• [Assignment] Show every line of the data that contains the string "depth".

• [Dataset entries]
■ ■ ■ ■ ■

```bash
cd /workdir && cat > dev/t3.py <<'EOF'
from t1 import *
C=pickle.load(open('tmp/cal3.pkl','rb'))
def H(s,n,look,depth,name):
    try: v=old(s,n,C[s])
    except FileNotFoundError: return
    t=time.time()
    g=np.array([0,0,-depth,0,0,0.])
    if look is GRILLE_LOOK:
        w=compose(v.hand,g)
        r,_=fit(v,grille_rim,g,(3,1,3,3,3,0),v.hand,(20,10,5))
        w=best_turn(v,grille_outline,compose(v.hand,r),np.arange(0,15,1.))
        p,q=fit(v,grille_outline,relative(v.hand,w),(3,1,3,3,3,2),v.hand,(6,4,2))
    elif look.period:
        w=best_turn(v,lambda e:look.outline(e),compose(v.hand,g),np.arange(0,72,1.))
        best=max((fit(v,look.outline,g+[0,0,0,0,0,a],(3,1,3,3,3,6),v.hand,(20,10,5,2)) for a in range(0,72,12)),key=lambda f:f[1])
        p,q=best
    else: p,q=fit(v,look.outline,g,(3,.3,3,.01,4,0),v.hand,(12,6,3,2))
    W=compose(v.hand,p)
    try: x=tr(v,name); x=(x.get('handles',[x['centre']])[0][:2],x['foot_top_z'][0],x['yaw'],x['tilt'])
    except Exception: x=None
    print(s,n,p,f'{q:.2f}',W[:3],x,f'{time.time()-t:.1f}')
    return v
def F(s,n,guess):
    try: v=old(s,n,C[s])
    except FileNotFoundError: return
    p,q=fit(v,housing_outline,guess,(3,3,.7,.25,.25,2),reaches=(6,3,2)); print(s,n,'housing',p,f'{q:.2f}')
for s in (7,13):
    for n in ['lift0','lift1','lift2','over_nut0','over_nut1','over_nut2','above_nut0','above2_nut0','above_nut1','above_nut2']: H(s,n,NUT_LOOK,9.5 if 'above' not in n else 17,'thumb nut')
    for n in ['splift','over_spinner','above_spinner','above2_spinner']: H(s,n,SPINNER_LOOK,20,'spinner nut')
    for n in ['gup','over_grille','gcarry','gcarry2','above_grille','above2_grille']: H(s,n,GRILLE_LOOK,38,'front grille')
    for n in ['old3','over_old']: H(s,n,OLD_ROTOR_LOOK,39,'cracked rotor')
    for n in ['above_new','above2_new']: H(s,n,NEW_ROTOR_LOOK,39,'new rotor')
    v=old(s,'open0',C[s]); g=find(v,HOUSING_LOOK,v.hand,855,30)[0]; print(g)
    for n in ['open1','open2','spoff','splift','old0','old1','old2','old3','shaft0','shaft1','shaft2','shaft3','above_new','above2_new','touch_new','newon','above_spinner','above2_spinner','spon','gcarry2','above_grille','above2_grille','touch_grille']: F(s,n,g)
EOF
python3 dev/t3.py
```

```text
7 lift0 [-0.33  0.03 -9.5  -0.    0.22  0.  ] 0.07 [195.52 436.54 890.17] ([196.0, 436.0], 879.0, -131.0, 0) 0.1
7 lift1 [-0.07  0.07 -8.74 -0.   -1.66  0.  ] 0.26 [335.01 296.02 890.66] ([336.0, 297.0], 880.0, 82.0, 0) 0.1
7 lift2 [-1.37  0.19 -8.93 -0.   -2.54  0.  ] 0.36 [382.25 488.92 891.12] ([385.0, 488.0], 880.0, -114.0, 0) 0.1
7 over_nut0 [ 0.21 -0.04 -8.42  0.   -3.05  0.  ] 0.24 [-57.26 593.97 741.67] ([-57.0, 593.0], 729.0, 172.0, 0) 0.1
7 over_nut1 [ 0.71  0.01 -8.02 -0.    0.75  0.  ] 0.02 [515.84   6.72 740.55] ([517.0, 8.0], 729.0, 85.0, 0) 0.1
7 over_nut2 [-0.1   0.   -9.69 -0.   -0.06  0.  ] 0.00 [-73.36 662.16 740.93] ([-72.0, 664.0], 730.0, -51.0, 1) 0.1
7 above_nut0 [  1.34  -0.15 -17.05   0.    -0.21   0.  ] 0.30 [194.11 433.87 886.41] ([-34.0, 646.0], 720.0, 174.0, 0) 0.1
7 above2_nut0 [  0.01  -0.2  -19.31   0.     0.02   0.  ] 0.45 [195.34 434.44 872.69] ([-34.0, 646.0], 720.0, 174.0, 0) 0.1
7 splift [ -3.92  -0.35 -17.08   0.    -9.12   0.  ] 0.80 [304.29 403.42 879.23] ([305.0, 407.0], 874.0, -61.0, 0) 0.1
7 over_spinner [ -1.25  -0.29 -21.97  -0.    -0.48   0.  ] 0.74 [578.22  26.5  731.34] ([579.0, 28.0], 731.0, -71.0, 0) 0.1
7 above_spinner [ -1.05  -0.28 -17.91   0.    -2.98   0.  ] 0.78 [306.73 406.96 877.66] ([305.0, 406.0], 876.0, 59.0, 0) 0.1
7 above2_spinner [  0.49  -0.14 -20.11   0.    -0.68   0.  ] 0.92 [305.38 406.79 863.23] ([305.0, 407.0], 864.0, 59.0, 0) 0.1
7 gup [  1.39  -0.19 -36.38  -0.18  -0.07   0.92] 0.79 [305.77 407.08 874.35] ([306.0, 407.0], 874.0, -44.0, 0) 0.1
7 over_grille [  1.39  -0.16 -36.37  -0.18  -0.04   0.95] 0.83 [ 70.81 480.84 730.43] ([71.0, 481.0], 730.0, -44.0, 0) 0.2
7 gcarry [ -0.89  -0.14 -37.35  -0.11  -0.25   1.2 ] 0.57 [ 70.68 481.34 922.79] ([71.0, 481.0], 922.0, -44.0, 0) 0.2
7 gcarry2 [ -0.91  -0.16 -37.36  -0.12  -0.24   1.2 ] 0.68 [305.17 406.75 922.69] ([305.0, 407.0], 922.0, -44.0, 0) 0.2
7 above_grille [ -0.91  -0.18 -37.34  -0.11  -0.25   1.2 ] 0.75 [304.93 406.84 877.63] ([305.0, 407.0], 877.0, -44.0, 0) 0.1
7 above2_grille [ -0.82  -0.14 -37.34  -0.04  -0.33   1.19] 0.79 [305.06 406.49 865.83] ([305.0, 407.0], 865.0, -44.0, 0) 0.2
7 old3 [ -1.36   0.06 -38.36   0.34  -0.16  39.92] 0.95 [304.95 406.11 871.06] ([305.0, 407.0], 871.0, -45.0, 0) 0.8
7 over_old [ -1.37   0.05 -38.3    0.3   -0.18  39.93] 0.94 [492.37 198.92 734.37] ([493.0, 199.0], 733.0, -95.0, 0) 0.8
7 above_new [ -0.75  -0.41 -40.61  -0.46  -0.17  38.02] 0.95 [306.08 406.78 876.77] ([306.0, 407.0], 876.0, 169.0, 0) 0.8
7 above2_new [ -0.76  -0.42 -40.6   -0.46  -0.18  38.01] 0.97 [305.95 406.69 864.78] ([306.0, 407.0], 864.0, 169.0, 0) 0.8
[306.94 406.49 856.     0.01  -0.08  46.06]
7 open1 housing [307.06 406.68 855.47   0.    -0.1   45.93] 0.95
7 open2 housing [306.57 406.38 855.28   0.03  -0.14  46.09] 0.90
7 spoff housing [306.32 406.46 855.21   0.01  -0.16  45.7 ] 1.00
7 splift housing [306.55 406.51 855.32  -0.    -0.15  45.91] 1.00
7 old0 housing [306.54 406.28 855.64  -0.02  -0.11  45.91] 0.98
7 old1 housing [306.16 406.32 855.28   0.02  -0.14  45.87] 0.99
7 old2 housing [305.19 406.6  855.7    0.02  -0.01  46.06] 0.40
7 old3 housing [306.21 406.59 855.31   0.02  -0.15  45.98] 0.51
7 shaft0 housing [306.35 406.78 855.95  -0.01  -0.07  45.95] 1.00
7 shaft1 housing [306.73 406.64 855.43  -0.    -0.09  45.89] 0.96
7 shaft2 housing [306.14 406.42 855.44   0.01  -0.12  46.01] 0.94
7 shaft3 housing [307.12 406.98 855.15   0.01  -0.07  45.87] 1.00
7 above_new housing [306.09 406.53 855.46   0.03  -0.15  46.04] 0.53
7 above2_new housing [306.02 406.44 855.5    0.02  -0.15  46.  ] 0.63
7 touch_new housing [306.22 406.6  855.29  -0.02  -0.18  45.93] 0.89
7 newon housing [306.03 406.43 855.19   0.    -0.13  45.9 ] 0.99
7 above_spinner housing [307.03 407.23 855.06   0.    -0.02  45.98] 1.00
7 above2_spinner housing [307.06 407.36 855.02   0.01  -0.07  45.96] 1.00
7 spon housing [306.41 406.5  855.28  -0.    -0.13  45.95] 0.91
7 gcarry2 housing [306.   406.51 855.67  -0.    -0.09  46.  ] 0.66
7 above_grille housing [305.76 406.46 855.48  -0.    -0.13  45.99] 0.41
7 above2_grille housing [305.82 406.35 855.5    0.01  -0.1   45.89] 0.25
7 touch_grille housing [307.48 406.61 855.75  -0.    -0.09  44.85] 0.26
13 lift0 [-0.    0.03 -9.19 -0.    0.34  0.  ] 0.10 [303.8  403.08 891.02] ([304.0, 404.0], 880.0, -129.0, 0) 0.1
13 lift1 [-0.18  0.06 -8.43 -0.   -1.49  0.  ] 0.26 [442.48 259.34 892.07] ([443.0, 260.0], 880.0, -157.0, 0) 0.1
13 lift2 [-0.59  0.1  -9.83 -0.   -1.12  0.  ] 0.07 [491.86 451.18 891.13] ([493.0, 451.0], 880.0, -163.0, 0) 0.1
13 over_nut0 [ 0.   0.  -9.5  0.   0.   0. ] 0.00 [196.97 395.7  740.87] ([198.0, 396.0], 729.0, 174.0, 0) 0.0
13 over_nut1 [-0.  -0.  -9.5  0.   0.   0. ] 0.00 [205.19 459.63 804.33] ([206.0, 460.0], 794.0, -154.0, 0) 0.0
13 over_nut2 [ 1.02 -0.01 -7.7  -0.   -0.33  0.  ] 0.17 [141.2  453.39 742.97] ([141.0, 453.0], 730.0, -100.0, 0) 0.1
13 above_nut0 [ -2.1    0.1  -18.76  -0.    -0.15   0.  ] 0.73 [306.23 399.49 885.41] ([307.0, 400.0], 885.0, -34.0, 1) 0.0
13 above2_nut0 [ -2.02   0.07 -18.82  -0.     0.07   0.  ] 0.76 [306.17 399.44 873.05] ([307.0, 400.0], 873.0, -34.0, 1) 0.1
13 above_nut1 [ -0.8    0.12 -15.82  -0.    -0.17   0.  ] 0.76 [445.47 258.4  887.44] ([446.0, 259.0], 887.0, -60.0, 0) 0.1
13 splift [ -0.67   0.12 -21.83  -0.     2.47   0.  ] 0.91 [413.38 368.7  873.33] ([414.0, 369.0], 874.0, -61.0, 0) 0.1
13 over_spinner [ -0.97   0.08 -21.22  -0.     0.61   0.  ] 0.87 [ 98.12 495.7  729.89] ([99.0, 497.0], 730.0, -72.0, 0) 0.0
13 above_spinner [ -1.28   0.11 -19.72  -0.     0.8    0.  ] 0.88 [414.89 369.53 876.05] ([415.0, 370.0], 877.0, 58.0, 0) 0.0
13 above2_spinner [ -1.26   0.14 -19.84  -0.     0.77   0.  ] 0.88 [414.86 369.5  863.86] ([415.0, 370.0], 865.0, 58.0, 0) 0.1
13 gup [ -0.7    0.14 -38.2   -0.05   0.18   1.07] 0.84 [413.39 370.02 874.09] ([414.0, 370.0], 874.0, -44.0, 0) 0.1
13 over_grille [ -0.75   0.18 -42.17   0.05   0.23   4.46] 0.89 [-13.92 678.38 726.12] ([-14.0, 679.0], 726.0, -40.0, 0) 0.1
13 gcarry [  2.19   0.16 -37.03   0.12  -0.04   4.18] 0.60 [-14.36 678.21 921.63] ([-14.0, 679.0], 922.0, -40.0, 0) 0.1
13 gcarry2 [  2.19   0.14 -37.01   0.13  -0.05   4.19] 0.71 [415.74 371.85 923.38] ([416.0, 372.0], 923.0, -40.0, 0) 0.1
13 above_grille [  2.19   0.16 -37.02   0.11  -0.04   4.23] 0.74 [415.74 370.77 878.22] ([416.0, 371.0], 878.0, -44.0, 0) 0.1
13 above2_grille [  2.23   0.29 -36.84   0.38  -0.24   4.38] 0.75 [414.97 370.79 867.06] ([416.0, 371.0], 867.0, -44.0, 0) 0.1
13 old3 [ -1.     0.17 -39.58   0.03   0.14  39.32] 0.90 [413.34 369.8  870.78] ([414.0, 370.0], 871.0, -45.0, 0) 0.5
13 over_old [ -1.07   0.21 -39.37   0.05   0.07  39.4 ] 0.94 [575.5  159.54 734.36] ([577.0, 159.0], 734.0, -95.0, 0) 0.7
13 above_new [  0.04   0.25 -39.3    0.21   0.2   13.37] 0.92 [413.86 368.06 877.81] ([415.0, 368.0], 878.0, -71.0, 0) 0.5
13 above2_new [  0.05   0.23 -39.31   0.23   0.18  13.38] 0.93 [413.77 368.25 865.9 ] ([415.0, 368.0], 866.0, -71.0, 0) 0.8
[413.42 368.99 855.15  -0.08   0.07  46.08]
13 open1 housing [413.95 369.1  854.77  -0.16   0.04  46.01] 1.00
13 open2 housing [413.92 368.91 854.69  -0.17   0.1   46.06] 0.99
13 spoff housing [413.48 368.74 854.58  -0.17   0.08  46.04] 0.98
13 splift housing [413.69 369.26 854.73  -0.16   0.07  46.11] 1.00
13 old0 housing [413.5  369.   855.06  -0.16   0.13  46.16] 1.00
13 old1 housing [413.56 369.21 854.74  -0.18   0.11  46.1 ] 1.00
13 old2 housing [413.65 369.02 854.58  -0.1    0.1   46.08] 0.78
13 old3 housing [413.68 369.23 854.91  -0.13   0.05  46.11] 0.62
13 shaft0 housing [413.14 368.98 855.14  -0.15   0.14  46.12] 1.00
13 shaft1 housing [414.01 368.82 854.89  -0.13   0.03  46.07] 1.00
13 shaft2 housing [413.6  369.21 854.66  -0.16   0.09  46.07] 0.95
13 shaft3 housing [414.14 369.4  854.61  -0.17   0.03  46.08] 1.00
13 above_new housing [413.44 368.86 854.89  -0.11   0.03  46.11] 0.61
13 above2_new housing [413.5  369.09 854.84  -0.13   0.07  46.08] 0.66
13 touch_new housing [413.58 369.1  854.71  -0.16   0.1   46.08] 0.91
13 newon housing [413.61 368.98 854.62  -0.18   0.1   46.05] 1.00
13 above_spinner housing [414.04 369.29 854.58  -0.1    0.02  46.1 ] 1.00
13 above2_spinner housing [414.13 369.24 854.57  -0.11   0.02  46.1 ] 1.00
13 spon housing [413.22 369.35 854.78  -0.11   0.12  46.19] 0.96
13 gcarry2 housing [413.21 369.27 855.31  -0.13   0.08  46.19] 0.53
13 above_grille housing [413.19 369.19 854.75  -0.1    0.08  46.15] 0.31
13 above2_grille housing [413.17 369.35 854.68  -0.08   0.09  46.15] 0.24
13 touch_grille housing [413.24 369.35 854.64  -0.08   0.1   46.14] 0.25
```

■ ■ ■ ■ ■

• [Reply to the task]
def H(s,n,look,depth,name):
    g=np.array([0,0,-depth,0,0,0.])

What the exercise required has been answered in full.